The importance of whistleblowers in protecting the safety and integrity of the food supply is illustrated by a major salmonella outbreak that occurred in the USA in 2008. Kenneth Kendrick was the assistance plant manager at a Texas peanut processing plant when he observed serious hygienic problems and improper quality control practices that were being perpetrated by the management of the now-defunct Peanut Corporation of America. Well before the outbreak occurred, he attempted to disclose this to state government and the food industry, but no one appeared interested. When the outbreak of salmonellosis caused by contaminated peanuts finally occurred, thousands of people were made ill, including nine reported fatalities. As the peanuts were used extensively in a variety of finished products, a massive recall ensued with the total cost to the food industry estimated to be over US$1 billion. The company went out of business and several company officials were sentence to prison for their actions.6 In response to this and other incidents, whistleblower protections in the USA were incorporated into the Food Safety Modernization Act (FSMA) of 2011.
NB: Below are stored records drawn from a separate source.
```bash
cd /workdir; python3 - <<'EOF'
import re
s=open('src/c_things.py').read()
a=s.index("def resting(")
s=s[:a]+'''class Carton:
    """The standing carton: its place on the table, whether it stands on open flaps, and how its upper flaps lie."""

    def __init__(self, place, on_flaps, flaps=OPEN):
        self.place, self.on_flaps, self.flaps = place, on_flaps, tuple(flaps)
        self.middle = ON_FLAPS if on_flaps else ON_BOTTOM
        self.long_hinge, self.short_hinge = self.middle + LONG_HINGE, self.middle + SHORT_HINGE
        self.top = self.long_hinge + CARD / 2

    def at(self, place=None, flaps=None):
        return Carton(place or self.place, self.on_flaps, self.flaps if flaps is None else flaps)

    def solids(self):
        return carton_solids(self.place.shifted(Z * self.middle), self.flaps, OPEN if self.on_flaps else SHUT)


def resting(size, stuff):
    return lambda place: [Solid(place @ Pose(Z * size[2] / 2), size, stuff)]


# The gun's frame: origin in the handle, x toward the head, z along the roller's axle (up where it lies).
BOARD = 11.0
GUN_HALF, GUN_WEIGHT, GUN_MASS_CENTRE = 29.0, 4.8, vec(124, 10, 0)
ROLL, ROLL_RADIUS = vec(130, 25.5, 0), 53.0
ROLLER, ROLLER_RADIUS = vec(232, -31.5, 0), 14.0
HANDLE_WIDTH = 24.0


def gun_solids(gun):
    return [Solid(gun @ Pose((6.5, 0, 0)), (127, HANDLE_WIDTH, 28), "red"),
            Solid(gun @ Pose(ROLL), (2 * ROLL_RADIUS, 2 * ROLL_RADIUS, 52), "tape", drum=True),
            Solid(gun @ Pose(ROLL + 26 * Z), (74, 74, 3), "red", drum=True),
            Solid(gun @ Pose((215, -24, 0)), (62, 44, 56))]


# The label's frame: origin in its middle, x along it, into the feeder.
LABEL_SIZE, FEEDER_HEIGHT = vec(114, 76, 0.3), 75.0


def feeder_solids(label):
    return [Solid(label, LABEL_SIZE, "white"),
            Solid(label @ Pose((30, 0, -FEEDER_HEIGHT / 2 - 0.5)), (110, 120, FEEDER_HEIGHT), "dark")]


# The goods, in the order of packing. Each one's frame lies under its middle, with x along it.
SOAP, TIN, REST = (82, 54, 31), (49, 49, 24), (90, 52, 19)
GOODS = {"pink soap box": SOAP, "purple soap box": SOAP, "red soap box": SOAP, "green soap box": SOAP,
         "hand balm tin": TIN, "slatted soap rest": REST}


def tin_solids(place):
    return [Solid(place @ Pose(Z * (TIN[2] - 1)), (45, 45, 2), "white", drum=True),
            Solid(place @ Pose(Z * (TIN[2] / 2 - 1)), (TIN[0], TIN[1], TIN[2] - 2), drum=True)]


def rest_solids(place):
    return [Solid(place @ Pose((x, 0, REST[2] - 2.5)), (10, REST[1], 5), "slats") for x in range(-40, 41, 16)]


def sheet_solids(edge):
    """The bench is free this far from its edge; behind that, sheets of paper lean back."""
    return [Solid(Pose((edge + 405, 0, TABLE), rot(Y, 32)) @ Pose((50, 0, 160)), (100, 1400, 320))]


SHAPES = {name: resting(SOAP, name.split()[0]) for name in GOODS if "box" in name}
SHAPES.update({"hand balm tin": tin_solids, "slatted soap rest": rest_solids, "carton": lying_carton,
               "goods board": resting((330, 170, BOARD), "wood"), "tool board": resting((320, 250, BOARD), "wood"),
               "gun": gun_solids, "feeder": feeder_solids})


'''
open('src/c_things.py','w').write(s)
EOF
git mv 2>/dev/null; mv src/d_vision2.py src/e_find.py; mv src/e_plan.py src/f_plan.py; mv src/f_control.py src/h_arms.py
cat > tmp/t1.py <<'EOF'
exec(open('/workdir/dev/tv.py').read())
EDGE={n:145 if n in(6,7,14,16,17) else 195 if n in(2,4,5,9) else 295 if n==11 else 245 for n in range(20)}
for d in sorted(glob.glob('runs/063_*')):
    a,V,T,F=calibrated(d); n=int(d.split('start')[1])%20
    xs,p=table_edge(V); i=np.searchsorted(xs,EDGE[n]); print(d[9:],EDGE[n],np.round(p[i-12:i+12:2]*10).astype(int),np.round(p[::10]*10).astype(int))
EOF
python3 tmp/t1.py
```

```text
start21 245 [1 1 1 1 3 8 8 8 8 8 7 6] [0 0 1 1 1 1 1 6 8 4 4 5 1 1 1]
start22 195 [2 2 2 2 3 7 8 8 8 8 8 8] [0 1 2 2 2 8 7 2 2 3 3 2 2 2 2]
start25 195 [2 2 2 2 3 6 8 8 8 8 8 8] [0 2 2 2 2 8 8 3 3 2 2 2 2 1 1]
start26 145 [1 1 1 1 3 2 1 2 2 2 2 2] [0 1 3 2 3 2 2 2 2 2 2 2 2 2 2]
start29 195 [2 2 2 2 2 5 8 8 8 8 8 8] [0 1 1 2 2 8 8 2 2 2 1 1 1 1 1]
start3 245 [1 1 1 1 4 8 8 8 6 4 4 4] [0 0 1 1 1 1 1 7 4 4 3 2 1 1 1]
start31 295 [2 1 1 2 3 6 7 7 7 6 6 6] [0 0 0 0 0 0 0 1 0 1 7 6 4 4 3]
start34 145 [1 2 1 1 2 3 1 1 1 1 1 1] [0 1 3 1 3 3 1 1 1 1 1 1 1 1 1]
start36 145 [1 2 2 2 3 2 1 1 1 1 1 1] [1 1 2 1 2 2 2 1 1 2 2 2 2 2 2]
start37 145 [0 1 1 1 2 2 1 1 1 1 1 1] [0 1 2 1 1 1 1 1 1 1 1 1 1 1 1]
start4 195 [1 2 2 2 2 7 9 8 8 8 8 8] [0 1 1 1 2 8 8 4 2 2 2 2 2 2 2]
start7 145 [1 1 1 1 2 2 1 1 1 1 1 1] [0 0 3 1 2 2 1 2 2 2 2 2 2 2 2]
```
A whistleblower’s perspective is unique in that she or he is on the job every day and is often more knowledgeable about an operation and a product than anyone else. Responsible management needs internal whistleblowers to provide critical information from the “shop floor” to prevent costly mistakes that can lead to severe financial loss and harm to the public. Management should proactively seek to address safety problems as part of its public health posture, which is required by most modern food safety legislation. This also contributes to food defense, which is growing concern in some countries. Moreover, a robust internal whistleblowing system is simply a prudent business practice that facilitates communication. For example, an effective internal whistleblowing system between engineers and management could have prevented the Challenger disaster.7
Considering the size and complexity of the international agri-food network, the industry has done a remarkable job in assuring the safety and integrity of the food supply. In this regard, industry controls are far more important than the limited controls of the governments. Often government resources can only allow inspections of food premises to be conducted once per year. Even a well-funded regulatory body, such as the US Food and Drug Administration, samples <1% of all of the food imported into that country.8 Under these conditions, unsafe and fraudulent foods, such as the melamine contamination of milk in China and the horsemeat scandal in Europe, are difficult to detect and remedy. With proper protections and incentives, whistleblowers who are in a position to observe such practices first-hand, could alert upper management or outside officials to such practices. Whistleblowers should, therefore, be considered as essential players in any effective system to ensure food safety and integrity and should be encouraged and protected from retribution.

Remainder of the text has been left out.